You become conscious of your breathing, short and heavy, and even more aware that she no longer breathes. You stand and study her. She’s gone to wherever it is they go, and you are glad of her quietness.

You listen to the sound of the breeze in the marram grass. Another gull screeches. Waves rush and fall. Your breathing is still hard and you stand till it has settled. You look around but there is no one.

INTRODUCTION

Sunlight shone into the courtroom, a reminder that somewhere it was bright and optimistic. The dark wood of the court reinforced the scowl on the coroner’s face.

It was noon on the 24th September 1920.

Bob Nuttall fidgeted on the mahogany-stained bench with its uncompromisingly upright back. He glanced at the man seated beside him, noticed the affected nonchalance with which Harry was leaning back, and wondered how he managed it. With that half-smile on his lips and the boldness in his eyes, his friend made Bob even more aware of how sick inside he felt. Bob eased the knot of his tie in the hope it would help him breathe more freely.

He and Harry Barker were attending an inquest into the death of a young woman on Birtleby Beach, whose name was Anne Talbot; they were attending at the request of the police.

From his seat, Bob looked up through tall windows to a turret. Across from him, in the courtroom, the coroner was seated under a plaster canopy of medieval symbols beneath a ceiling with sweeping stone arches, awesome in height and effect.

The courthouse was one of the grandest buildings Bob and Harry had been in: it was a castle. The original one in Linfrith had been burned down in the nineteenth century and, though there was no longer a need for defensive fortifications, a benefactor had provided funds to have another built – for use as a courthouse, and a coroner’s court. Bob thought it looked as if it ought to have graced more auspicious occasions. With its gothic, arched windows with their tessellated stained-glass, it added a touch of melodrama to this one.

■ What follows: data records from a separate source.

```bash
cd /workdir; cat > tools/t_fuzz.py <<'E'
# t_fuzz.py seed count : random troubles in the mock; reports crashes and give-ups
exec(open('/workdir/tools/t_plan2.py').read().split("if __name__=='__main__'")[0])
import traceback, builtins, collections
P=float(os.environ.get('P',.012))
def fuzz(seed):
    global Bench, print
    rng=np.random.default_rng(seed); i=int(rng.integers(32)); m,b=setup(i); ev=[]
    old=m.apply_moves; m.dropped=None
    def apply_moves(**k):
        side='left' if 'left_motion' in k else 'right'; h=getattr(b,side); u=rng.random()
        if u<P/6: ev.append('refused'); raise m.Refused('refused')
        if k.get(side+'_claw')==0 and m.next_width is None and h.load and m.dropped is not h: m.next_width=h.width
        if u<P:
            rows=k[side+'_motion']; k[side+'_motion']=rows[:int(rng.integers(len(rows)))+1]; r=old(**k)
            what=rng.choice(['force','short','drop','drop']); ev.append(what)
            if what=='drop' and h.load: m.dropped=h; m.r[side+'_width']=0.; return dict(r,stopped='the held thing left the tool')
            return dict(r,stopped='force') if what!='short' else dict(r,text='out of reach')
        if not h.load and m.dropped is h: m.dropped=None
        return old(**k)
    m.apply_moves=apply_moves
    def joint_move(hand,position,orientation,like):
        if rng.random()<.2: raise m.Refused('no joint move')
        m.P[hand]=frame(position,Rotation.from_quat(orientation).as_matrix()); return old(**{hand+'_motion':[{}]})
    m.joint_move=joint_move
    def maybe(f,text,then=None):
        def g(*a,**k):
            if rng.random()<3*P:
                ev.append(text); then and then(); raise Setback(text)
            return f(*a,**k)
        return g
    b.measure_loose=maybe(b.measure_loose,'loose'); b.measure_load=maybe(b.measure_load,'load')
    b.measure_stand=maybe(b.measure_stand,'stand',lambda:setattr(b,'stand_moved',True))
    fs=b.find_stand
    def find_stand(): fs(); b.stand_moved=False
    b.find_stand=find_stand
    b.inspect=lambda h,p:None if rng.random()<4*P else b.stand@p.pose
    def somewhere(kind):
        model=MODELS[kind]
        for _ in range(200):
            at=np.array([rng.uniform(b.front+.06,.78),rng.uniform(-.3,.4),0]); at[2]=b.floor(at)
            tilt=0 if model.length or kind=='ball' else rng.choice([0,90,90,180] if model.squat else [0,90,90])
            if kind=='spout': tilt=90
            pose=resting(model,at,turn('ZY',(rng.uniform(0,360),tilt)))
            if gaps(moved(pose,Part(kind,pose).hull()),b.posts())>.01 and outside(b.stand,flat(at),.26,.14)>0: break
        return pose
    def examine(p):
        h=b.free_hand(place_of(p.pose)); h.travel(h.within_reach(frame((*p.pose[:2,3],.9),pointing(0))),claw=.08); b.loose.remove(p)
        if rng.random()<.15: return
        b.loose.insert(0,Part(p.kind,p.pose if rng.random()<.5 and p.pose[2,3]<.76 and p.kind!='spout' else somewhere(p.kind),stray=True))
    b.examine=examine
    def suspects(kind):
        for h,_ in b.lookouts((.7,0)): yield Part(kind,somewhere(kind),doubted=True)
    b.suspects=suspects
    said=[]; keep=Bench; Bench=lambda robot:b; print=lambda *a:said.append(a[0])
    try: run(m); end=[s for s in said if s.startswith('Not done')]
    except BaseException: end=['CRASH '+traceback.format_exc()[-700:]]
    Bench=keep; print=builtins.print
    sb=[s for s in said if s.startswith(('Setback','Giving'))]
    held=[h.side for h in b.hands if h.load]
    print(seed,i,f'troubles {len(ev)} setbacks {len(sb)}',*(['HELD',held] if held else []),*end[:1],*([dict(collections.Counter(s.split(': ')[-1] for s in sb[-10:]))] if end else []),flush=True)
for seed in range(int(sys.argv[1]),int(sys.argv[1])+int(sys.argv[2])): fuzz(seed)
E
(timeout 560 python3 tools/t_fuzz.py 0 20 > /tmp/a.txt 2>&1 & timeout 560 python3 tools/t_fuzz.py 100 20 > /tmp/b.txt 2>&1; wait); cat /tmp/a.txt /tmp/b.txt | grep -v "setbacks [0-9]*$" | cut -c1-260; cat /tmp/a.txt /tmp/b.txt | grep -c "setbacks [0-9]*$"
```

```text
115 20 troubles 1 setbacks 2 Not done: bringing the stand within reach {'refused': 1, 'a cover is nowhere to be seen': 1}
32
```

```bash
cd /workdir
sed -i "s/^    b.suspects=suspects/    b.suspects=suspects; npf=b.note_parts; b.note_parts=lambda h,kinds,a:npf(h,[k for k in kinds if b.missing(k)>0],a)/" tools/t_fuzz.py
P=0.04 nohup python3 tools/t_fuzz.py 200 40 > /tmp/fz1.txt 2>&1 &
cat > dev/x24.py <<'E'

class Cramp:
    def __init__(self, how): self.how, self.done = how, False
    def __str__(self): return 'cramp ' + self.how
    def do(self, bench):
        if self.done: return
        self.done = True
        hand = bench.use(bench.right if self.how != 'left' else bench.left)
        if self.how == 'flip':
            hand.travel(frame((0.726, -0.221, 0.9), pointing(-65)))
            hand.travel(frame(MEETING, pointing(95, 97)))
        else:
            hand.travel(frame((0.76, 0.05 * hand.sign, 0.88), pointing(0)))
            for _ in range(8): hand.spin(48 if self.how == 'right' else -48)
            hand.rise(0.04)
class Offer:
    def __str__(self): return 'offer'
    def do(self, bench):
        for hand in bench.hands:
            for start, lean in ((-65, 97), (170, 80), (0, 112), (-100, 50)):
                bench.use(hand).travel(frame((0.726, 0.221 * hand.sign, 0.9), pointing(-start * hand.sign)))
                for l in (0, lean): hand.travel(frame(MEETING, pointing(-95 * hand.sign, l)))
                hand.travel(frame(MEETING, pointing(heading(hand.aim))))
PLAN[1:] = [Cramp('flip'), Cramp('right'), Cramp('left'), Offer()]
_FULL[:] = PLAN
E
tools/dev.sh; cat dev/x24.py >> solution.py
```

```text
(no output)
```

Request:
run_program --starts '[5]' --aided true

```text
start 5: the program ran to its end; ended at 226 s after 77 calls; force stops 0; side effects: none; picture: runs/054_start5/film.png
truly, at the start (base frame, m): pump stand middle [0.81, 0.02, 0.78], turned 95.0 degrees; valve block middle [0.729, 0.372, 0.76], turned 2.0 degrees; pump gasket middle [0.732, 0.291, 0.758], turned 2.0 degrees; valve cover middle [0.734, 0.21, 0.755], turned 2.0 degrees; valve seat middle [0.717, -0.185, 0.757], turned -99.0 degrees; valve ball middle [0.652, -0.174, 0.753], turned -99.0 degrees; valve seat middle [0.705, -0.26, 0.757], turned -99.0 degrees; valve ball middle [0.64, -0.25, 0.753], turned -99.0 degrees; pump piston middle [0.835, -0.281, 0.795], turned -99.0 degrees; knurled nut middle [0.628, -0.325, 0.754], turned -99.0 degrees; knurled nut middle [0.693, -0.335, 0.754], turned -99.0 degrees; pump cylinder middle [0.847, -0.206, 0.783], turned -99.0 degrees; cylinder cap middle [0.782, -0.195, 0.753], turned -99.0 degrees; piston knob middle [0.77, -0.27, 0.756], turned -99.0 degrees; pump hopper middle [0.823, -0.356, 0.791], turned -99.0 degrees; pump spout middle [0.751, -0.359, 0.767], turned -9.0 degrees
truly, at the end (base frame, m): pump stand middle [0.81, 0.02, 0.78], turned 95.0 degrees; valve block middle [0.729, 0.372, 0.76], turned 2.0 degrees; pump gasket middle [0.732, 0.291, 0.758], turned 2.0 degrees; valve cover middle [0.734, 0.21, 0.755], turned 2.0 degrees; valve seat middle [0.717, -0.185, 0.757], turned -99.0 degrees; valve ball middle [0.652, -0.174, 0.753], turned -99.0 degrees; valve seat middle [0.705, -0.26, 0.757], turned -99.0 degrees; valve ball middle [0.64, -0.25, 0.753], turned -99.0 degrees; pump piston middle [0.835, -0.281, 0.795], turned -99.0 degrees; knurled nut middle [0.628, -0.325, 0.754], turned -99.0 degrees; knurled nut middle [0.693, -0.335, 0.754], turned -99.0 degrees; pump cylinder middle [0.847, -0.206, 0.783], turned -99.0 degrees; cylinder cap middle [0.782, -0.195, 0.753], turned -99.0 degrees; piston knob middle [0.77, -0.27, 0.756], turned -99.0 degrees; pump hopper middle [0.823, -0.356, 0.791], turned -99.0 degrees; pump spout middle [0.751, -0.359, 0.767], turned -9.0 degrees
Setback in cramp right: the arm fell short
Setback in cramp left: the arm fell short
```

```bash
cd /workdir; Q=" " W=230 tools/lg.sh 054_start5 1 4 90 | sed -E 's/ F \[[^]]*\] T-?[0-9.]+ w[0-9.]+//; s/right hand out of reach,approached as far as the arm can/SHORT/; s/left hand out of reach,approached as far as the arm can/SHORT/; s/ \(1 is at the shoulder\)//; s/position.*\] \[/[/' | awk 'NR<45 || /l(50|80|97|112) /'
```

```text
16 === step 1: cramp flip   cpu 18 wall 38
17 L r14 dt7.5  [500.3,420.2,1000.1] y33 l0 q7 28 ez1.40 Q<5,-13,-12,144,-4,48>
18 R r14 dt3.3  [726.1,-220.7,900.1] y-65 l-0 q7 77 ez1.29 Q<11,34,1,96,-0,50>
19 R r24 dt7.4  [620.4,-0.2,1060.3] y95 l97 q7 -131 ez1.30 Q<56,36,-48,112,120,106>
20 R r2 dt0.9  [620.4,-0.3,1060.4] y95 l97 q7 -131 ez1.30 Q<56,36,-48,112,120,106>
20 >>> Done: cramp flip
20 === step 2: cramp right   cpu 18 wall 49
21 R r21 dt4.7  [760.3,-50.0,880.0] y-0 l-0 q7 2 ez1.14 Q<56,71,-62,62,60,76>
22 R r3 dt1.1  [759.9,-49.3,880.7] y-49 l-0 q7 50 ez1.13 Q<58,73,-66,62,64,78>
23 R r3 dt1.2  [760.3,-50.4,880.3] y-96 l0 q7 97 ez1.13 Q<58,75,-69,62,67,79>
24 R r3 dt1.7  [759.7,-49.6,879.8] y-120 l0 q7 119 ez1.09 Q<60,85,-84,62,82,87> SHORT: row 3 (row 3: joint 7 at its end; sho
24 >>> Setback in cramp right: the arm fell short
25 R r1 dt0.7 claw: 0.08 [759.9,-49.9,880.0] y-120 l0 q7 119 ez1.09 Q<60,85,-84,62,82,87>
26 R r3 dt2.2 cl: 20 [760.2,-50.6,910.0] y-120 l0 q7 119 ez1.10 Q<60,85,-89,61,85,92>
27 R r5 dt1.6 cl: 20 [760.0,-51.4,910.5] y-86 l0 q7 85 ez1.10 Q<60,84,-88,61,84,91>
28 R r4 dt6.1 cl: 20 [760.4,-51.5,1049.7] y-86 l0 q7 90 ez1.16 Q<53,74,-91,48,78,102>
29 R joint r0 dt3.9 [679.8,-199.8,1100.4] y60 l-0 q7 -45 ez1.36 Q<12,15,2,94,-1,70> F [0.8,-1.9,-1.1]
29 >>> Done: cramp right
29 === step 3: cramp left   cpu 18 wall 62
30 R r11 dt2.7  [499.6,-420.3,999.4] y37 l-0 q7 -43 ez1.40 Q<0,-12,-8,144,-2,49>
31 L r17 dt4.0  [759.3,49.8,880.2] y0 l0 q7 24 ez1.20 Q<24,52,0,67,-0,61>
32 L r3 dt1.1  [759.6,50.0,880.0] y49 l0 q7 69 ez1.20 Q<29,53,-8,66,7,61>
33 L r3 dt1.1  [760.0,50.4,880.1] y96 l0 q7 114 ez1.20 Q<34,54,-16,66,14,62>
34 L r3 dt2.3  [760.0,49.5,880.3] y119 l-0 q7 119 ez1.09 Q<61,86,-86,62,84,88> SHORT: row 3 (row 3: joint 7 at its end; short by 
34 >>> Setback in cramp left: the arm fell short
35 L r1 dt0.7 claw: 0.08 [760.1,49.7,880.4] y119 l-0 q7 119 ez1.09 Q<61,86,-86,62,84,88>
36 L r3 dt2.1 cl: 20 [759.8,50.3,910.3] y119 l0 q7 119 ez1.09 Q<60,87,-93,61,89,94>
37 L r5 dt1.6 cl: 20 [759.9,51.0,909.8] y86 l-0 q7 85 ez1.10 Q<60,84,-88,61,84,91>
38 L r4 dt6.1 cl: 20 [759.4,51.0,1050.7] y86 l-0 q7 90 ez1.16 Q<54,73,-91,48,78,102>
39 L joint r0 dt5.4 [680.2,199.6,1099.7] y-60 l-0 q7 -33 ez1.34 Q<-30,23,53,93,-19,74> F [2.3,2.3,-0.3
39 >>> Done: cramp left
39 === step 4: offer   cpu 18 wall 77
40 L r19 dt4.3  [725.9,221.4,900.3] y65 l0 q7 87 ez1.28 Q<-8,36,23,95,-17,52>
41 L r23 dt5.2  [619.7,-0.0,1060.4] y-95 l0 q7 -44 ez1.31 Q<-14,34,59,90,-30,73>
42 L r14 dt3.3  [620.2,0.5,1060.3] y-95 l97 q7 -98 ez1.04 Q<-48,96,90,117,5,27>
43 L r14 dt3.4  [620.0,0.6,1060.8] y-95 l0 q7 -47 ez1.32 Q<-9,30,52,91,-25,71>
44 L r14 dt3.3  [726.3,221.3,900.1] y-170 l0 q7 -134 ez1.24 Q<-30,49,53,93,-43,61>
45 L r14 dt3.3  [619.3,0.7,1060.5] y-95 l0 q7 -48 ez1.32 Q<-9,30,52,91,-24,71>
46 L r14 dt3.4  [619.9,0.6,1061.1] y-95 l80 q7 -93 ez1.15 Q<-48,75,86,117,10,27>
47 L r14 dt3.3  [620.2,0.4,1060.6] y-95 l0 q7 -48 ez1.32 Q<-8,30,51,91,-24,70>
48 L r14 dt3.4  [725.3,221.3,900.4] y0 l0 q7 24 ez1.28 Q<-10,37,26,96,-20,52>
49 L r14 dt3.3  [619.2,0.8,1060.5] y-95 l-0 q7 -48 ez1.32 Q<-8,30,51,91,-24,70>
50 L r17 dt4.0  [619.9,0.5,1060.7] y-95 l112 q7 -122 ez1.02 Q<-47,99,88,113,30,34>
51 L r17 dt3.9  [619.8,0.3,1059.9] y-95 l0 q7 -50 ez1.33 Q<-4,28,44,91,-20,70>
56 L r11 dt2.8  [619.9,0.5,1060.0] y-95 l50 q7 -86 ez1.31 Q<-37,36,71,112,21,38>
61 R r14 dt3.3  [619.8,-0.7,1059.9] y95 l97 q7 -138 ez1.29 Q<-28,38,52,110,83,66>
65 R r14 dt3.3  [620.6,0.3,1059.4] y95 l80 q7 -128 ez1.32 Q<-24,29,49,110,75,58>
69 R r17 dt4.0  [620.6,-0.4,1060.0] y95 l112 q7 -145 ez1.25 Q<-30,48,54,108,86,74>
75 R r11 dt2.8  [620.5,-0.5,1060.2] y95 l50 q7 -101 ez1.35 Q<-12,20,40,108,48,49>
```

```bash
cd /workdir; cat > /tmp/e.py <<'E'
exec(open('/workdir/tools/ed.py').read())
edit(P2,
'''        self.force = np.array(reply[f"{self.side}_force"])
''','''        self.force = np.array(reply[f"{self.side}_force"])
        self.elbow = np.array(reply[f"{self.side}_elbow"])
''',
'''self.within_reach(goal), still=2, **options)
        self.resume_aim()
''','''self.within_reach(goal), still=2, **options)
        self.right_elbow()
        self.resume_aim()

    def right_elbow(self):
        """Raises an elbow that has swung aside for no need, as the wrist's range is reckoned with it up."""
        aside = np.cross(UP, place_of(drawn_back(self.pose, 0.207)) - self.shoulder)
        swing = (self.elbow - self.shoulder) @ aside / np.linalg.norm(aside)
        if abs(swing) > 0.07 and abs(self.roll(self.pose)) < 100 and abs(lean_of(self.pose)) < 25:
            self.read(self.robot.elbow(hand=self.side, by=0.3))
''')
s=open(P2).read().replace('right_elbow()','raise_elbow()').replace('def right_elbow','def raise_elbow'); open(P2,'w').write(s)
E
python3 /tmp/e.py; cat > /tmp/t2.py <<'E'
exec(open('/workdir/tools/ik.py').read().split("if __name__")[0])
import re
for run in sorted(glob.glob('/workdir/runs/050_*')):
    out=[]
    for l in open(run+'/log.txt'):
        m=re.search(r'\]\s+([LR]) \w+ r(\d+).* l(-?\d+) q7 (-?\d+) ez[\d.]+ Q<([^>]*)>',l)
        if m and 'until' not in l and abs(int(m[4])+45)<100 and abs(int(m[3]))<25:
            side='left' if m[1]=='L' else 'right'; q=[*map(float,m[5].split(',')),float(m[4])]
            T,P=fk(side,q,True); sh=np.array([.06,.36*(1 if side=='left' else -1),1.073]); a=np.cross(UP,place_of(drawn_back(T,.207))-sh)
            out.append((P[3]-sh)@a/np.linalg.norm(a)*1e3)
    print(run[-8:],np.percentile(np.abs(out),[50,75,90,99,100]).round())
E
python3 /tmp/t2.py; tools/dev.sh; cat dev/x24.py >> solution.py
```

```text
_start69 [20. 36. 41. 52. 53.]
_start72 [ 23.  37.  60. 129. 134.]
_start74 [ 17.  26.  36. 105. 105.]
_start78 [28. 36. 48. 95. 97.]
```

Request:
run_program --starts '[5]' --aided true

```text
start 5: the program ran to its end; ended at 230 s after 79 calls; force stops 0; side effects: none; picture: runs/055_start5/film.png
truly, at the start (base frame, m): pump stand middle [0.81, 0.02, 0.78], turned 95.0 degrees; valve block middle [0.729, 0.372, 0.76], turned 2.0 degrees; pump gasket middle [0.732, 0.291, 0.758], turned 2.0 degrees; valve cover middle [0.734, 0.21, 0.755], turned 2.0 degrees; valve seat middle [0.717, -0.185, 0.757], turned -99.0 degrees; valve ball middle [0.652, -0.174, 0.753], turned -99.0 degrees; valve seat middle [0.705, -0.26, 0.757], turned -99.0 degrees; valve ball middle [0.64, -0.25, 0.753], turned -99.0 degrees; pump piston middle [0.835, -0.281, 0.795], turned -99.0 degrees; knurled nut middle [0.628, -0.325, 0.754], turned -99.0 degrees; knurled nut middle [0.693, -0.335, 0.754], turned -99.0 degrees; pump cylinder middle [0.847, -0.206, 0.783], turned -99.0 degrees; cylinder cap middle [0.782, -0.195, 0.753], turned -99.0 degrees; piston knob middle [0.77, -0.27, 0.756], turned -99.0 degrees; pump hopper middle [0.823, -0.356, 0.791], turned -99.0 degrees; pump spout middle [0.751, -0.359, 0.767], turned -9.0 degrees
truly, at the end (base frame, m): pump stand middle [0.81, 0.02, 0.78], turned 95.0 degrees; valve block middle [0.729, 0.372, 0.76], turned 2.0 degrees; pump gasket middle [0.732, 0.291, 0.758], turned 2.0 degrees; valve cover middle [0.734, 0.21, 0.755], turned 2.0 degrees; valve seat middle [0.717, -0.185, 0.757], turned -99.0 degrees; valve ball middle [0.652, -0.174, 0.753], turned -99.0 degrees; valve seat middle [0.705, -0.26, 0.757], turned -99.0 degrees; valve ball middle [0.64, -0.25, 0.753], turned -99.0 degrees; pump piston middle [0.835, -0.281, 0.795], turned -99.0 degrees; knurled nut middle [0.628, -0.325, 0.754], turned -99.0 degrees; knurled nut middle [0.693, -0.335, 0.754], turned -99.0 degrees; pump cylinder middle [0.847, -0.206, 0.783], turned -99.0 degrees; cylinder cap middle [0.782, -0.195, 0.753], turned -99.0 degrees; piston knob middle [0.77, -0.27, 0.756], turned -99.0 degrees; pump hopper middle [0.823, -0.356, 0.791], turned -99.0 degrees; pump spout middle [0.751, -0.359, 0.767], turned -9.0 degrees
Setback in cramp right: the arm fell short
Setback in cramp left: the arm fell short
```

Bob looked at the thin face of the coroner with the gold-rimmed spectacles perched on a long nose. Bob thought the man’s white, curlicued wig ridiculous but there was nothing clownish about the firm manner in which he banged the gavel, or the precision and authority in his enunciation. His black gown added to the severity. He had introduced himself at the beginning of the inquest as Mr Edmund Archibald, the court-appointed coroner in this case, and he was now proceeding to begin his summing up.

There was a jury seated opposite Bob and Harry. The coroner had stated one was necessary in this case, as it might lead to trial. Bob noted they were all male. The coroner must have assumed this case didn’t suit the delicacies of the female. They were even now little more than rows of faces to Bob, who’d steadfastly tried to avoid looking at them properly, but he’d taken in an assortment of ages and shapes, some looking criminal themselves with low brows and crafty eyes, others of that respectable class with dapper suits and gold watch chains that always seemed to look askance at him; which everyone on that jury was doing now.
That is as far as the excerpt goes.